The 10-cent per net ton flat increase sought by the protestants on phosphatic clay is the same as that now in effect on phosphate rock. However, it is not claimed that these two commodities compete with each other. Furthermore, while phosphate rock is subject to substantial water and truck competition, the respondents appear to encounter no competition in the handling of phosphatic clay. Another important consideration as to why the increase on phosphate rock has no bearing on the reasonableness of the increase on clay is the fact that while the average loading of the rock is about 66 tons per car, that of the clay is only 40 tons per car.

Clay. Clay producers in Georgia and South Carolina have protested the increase on their commodity of 3 percent, with a 2 cent per 100 pounds maximum. While they do not question respondents' need for additional revenues, they claim that the selective increase on clay is unfair and that if this product is not exempted from increase their ability to meet the competition of imported clay will be impaired.

The protestants show that as a result of various ex parte proceedings since 1946, the cost of shipping clay by rail has increased 200 percent or more in some cases, over 100 percent in a few cases, and 70 percent or more in many cases. However, the significance of this showing is not clear since there has been no attempt to compare these increases with the trend of increases in rates generally or with the increases in the operating costs of the railroads. Although they claim that there has been discrimination against clay in the manner in which the increase thereon was allocated, e. g., increases have not been published on commodities susceptible to truck competition, the protestants have not shown what alternative is open to the rail carriers for obtaining the additional revenue needed by them. Presumably the rates on traffic susceptible to truck competition could be increased only at the risk of diversion, which would make the respondents' plight even worse, and which would make necessary even greater increases in the rates of other commodities, including clay. Thus, the allocation of of increases only to commodities which at present move largely by rail is the only practical source of additional revenue.

If an adjustment of rates on this commodity is deemed necessary later to meet the problem of particular competitive situations, that can and should be handled in connection with the specific fact situations that may arise and not in connection with the present general rate increase proceeding. In the face of the need of the carriers for additional revenues, the increase on clay is not excessive.

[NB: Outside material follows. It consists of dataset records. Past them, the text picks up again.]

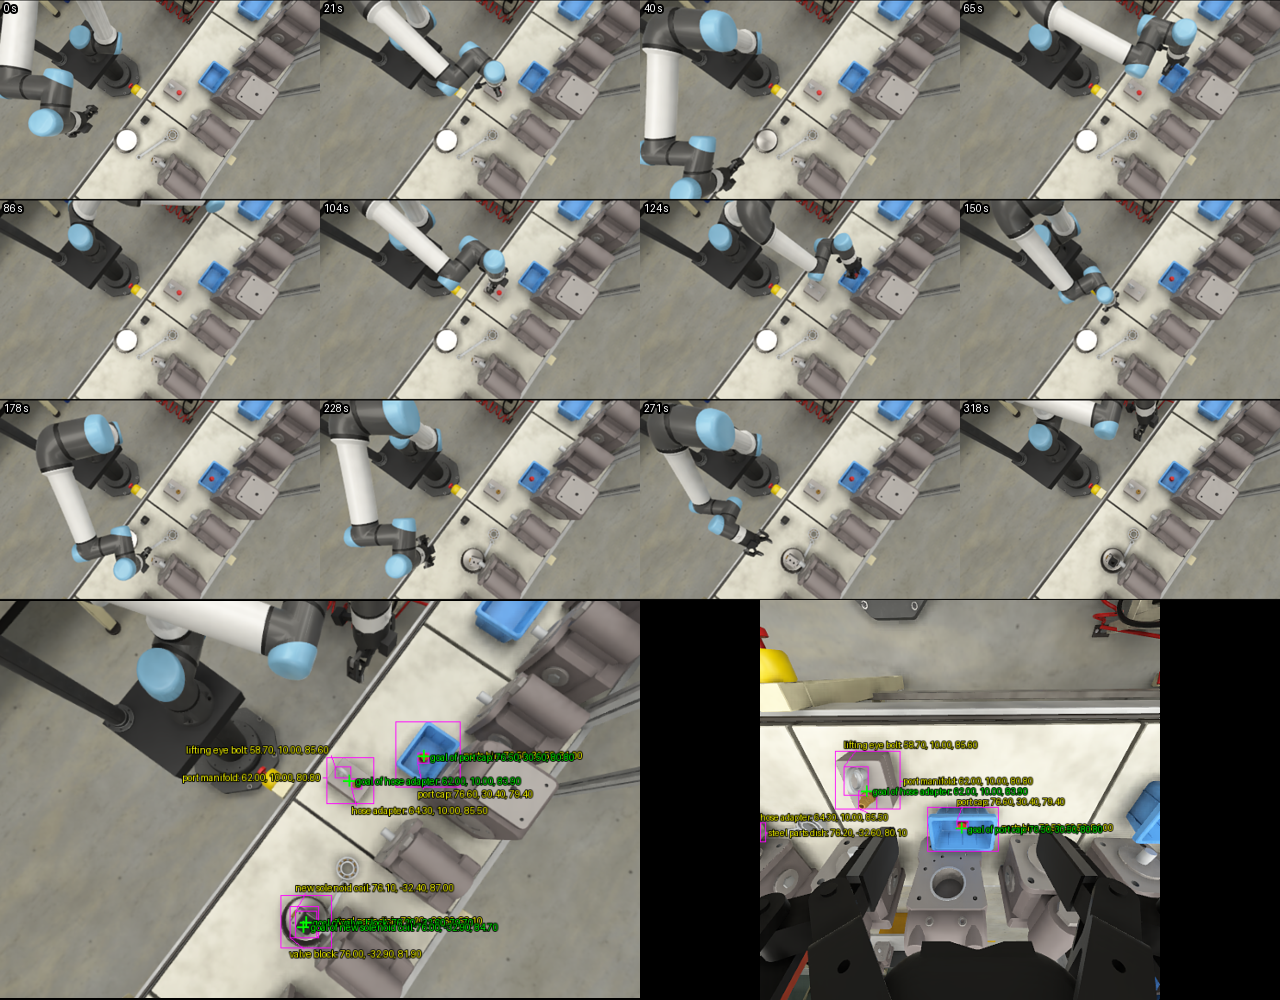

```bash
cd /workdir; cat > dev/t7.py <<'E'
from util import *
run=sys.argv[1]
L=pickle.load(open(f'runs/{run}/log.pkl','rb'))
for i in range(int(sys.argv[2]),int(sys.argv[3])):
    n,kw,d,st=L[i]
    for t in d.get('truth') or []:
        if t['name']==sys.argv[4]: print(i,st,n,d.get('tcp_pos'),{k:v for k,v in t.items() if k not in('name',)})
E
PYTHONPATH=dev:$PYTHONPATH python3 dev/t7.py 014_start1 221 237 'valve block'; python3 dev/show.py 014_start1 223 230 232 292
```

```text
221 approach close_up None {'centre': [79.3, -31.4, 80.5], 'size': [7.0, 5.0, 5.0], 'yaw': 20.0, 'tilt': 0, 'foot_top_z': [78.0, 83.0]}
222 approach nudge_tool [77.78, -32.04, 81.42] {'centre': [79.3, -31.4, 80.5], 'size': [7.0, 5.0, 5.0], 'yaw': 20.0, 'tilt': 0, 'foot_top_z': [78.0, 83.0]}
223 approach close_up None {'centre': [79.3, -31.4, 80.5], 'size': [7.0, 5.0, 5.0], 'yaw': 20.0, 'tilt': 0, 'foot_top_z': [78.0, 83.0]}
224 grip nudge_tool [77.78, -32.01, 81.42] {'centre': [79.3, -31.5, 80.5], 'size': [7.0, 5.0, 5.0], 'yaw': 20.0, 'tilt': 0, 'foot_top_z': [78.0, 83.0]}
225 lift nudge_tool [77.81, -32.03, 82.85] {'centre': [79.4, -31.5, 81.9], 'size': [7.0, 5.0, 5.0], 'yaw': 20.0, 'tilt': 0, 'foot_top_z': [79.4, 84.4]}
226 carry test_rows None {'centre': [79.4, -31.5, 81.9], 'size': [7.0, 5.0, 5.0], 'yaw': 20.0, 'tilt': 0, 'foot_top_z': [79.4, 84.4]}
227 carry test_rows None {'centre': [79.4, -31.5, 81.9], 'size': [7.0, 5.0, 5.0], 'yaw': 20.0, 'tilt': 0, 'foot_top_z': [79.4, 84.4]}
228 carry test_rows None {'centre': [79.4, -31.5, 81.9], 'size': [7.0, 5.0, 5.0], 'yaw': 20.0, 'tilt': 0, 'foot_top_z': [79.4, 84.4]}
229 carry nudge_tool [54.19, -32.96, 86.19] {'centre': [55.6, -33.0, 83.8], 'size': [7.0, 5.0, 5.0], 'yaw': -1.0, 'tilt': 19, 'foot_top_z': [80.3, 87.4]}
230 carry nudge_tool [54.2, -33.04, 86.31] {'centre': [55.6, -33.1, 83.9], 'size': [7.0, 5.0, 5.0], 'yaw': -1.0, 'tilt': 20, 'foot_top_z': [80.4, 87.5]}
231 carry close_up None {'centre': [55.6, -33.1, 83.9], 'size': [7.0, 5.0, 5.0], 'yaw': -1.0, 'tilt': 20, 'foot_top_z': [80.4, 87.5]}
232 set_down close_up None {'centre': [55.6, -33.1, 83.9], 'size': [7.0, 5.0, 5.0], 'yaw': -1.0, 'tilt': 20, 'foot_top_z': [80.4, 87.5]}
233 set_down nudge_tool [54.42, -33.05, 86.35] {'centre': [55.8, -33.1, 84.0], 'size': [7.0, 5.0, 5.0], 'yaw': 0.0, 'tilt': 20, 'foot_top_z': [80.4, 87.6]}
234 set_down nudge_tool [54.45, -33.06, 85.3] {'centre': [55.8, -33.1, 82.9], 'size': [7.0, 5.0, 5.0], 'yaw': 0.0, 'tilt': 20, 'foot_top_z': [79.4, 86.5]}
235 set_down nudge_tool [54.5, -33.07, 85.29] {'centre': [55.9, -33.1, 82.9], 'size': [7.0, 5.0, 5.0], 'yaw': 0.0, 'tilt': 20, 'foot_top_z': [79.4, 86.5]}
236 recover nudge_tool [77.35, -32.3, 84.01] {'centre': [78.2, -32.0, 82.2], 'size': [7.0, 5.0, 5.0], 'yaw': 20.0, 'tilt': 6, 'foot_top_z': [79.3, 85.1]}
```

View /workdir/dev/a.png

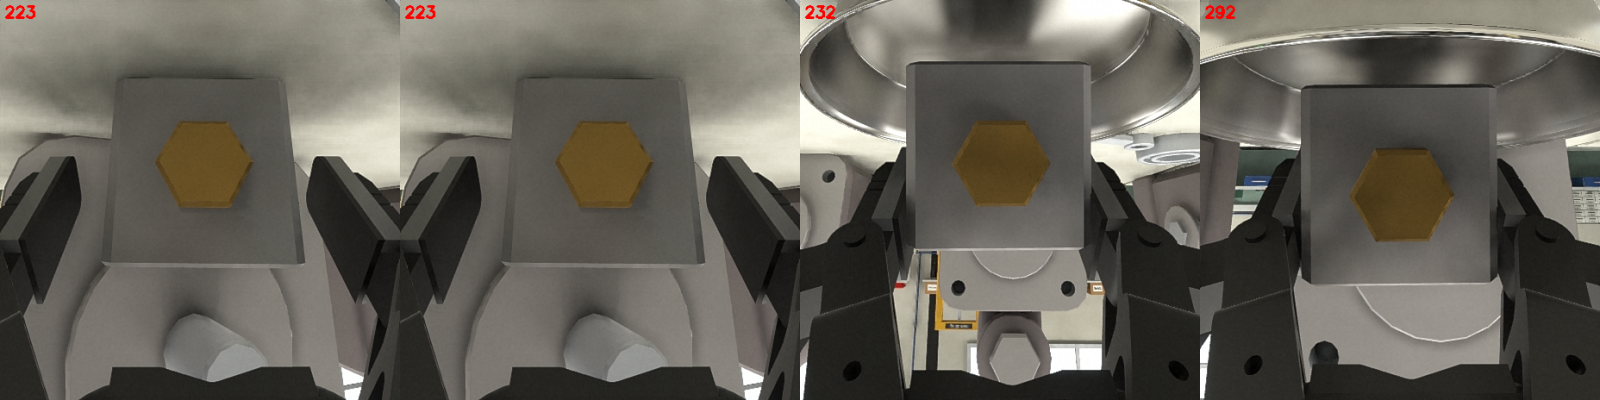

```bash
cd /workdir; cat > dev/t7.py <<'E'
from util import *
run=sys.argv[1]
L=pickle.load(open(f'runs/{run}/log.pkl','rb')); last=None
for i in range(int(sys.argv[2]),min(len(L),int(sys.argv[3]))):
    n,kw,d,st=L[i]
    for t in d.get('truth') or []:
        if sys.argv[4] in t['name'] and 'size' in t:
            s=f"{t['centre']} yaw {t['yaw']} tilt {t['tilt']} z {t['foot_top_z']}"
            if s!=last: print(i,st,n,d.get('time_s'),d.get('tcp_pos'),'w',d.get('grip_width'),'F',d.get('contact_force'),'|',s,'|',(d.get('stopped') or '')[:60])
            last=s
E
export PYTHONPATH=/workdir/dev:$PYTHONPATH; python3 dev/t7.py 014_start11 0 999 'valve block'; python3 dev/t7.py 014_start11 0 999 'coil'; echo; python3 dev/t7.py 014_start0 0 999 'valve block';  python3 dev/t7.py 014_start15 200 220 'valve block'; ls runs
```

Conclusion. We conclude that the rates in this category may justly and reasonably be increased as proposed.

IV. Products of Forests

In the prior report herein, we considered respondents' proposals to increase rates on resin, turpentine, lumber, and related articles by 2 percent; logs, butts, bolts, fuel wood and specified products of forests by 10 percent, maximum 3 cents; and to make no increase on pulpwood. We found that the 2-percent increase would not adversely affect the lumber industry and that there was no probable cause for suspension of any of the respondents' proposed rate increases on products of the forests, but ordered an investigation of the entire adjustment and particularly the problem of whether a holddown or maximum increase of 2 cents per 100 pounds should be authorized on lumber and related articles.

Lumber.-Southern and southwestern lumber shippers do not oppose the 2percent increase on lumber, but vigorously object to any holddown, while the western lumber producers oppose the rate increase and strenuously urge that a holddown of 2 cents per 100 pounds is necessary to prevent widening the present market disadvantage of the west coast producer. A 2-percent increase in the rate on lumber from Spokane, Wash., to Chicago, Ill., amounts to but 75 cents per 1,000 board-feet (Mbf). In the first 4 months of 1958, the f. o. b. mill price of Ponderosa Pine, including the 2-percent increase plus the freight charges Spokane to Chicago, amounted to $116.73 per Mbf. The rate increase is only 0.6 percent of the delivered price. Similarly, on a shipment of lumber from Alexandria, La., to Chicago, the 2-percent increase is 50 cents per Mbf, representing only 0.42 percent of the 1957 delivered price of southern pine, which was $119.15 per Mbf.

On brief, the western lumber interests refer to the fact that we have authorized holddowns on lumber in the past and cite in part Ex Parte No. 206 (300 I. C. C. at page 686) as follows:

"Considering this impact of certain adjustments upon others, and mindful of the Hoch-Smith Resolution and the legislative mandate, we shall authorize lower increases or apply holddowns where the evidence warrants."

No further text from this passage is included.